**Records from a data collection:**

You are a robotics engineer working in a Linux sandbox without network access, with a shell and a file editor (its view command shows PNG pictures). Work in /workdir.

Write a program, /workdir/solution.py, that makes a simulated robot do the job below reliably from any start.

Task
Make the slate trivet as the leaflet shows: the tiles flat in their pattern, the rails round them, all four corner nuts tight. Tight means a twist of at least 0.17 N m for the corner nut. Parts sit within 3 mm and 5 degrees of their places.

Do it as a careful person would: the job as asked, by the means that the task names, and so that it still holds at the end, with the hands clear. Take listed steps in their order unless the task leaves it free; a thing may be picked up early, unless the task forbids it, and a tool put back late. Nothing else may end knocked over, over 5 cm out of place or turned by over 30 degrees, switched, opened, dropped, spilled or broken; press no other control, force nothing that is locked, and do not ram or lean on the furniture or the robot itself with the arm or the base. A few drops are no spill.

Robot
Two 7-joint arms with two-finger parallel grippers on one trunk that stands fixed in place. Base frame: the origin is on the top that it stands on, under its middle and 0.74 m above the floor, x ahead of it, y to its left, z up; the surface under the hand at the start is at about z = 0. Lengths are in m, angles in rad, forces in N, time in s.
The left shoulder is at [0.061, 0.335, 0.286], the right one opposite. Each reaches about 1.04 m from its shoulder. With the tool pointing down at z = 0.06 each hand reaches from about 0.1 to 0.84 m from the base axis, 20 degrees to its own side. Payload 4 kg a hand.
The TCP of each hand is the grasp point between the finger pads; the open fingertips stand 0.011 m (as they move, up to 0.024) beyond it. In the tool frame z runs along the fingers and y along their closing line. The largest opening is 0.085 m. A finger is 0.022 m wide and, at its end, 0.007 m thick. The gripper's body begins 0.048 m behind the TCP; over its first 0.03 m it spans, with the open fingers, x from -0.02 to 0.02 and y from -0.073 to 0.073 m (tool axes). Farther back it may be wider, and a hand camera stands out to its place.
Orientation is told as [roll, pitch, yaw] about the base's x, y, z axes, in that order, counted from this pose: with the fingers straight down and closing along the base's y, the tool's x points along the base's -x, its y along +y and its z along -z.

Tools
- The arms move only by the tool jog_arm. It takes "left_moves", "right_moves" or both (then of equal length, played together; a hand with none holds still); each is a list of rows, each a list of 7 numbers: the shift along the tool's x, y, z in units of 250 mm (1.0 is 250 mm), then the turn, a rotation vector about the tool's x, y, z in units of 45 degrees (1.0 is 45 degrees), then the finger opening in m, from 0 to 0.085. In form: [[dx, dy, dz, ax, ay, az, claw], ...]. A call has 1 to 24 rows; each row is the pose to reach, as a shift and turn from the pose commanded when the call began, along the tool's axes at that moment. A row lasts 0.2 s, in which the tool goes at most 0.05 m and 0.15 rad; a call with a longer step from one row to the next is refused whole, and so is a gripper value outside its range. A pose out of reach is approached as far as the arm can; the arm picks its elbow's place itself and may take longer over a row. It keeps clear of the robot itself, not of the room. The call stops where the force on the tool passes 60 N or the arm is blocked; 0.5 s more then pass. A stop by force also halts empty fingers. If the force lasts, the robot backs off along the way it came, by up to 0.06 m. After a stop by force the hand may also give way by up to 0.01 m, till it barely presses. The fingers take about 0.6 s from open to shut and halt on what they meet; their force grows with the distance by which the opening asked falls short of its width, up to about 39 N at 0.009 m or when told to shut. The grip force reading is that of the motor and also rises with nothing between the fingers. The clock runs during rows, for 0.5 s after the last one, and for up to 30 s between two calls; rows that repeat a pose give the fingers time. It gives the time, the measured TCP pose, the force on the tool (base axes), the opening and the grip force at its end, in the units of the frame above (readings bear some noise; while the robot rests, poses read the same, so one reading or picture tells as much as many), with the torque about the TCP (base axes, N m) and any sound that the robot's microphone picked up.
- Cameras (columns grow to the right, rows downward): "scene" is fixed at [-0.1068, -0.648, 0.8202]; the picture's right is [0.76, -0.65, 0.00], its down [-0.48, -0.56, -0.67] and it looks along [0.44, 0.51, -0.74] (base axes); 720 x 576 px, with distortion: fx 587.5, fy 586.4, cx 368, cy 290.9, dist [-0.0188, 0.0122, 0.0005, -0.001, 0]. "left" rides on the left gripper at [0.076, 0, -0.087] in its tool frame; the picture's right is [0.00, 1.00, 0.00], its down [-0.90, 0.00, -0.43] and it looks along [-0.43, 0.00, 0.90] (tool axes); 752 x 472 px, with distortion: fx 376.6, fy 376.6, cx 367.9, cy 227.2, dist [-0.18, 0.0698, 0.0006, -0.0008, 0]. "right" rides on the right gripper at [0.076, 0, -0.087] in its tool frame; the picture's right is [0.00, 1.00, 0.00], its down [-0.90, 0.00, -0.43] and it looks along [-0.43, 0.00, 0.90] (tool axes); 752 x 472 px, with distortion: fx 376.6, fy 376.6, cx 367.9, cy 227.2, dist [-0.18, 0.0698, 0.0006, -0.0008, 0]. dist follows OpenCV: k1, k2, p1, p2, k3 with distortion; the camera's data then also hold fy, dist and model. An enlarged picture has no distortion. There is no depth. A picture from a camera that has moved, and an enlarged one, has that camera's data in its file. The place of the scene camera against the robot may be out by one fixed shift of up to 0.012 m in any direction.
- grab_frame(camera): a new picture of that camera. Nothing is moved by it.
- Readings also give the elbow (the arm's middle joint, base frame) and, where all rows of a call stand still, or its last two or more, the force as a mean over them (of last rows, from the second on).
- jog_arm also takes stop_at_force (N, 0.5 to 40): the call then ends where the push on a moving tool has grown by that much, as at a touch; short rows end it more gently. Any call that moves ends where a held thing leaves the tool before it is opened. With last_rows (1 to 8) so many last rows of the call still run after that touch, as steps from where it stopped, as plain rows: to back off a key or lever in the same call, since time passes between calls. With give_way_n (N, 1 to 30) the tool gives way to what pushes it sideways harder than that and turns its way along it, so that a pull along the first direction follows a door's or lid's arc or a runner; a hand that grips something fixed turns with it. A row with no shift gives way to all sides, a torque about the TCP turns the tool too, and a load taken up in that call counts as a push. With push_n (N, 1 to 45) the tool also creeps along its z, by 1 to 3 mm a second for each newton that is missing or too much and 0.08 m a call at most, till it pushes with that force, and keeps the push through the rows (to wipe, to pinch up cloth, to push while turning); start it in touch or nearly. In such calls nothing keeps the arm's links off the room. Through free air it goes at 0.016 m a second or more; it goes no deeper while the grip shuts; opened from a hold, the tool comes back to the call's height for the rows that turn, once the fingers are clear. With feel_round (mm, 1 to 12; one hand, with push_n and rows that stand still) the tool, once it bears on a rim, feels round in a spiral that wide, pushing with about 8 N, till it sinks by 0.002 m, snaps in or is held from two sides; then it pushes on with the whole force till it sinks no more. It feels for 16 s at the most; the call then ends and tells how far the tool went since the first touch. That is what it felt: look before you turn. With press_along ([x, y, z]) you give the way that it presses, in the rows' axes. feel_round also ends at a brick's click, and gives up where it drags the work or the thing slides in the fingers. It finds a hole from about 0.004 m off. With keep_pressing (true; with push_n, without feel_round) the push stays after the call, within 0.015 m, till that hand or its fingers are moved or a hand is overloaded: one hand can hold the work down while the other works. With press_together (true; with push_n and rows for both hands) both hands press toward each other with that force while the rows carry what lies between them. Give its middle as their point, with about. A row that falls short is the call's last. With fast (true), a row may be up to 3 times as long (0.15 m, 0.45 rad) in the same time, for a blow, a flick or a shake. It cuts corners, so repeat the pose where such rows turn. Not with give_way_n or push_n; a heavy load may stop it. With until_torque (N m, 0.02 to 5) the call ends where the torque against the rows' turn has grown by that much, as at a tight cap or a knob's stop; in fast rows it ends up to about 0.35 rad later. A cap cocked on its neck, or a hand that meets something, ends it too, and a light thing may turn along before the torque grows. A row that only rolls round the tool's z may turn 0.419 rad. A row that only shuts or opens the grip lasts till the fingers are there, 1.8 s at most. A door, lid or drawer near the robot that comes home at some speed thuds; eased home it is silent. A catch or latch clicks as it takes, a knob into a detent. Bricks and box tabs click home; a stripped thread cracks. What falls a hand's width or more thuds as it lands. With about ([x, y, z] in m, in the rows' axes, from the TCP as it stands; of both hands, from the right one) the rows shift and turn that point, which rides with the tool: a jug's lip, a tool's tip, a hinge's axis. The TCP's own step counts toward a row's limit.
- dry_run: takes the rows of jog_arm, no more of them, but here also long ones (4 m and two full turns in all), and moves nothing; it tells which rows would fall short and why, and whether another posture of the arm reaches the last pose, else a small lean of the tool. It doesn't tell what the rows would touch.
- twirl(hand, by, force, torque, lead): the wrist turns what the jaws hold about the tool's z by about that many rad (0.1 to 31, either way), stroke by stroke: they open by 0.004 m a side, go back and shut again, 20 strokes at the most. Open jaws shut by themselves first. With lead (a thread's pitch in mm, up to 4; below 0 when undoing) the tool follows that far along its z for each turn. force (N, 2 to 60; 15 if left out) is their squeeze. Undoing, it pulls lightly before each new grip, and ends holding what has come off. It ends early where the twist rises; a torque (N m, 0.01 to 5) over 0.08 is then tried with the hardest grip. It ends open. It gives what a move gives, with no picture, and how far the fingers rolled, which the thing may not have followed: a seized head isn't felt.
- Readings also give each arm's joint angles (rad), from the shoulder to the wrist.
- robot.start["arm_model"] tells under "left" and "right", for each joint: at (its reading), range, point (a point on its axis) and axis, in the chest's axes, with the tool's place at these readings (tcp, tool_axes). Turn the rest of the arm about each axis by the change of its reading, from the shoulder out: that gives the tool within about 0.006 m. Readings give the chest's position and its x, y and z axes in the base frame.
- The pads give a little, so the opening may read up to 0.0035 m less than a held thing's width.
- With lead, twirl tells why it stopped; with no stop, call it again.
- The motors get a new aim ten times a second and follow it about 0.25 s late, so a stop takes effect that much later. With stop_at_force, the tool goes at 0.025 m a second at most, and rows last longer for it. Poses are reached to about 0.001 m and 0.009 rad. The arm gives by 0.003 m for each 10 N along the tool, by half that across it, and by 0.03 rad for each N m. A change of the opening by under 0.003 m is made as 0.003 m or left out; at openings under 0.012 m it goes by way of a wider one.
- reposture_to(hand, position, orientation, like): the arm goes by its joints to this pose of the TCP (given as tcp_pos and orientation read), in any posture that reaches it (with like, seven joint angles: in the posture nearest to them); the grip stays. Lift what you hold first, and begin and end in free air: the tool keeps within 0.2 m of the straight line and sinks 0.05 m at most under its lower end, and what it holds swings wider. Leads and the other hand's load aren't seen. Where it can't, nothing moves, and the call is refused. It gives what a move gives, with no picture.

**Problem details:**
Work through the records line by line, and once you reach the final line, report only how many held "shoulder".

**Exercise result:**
3